Resolutions to Ring in the New Year

'WITH the rich and mighty," decrees an old Spanish proverb, "a little patience."

Ever mindful of the wisdom of Spanish proverbs, I have been waiting patiently for the richest and mightiest to make New Year's resolutions.

I haven't heard any.

The rich probably don't need to make resolutions except, perhaps, to share the wealth. The mighty are doubtless so busy doing whatever you do to achieve mightiness that they haven't had the time.

Ergo, as a service to these awesome folk, a few resolutions:

*President Clinton - Ralph Waldo Emerson claimed that consistency is the hobgoblin of little minds; try to remember that Emerson didn't know everything.

*The Republican leadership in Congress - In considering the allocation of the nation's resources, keep in mind that the rich are few and the needy numerous.

*Sen. Bob Dole - Nobody's ever heard you chortle. Study chortling. People want a bit of jollity in their presidential candidates.

*Speaker Newt Gingrich - Time magazine made you Man of The Year for 1995. That was then. This is now. Study importance. You're slipping.

*Senate minority leader Tom Daschle - You aren't taking the Democrats much of anywhere. Maybe they can't figure out how to pronounce your last name. Tell them.

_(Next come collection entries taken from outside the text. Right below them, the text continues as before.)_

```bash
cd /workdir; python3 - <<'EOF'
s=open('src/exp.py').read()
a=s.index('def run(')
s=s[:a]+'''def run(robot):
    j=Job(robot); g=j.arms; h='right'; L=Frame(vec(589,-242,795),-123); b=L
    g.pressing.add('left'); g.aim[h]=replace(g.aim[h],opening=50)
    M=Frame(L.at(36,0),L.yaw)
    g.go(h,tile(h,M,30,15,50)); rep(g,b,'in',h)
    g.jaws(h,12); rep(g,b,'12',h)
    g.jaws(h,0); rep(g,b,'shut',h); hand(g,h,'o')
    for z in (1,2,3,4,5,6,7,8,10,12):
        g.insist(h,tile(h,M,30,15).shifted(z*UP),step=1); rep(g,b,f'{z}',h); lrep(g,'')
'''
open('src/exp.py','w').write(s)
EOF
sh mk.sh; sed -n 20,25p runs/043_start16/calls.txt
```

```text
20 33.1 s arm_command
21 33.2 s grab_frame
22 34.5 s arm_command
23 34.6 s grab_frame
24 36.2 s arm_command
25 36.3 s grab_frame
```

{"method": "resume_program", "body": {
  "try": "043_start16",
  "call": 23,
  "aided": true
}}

*Queen Elizabeth II of Great Britain, Northern Ireland, etc. - Adopt a batch of new children and start over.

*Oliver Stone - You get into trouble because you make fanciful movies about contemporary presidents whose surviving families protest. Try Franklin Pierce. You could claim that, in his secret alter ego, he was Batman.

*French President Jacques Chirac - Stop messing up the Pacific with nuclear tests. Instead, dedicate France's power and prestige to helping Brigitte Bardot save baby seals.

*Boris Yeltsin - You have no political party. Form one. A Temperance Party. Do you and Russia a world of good.

*Bill Watterson - Reconsider. Do not retire "Calvin and Hobbes." It is one of the few real - that is, funny - comic strips around.

*Everybody Else - Enjoy 1996. Don't just endure it. It is reasonable to expect that people in Bosnia will stop fighting, that Michael Jackson will get a haircut and go away, that the federal government will reopen in time for all of us to see the Winslow Homer exhibit as well as Vermeer, that the movies will continue to adapt Jane Austen novels until they run out, and that Bill Gates will invent computer software to help all of us who don't understand computer software.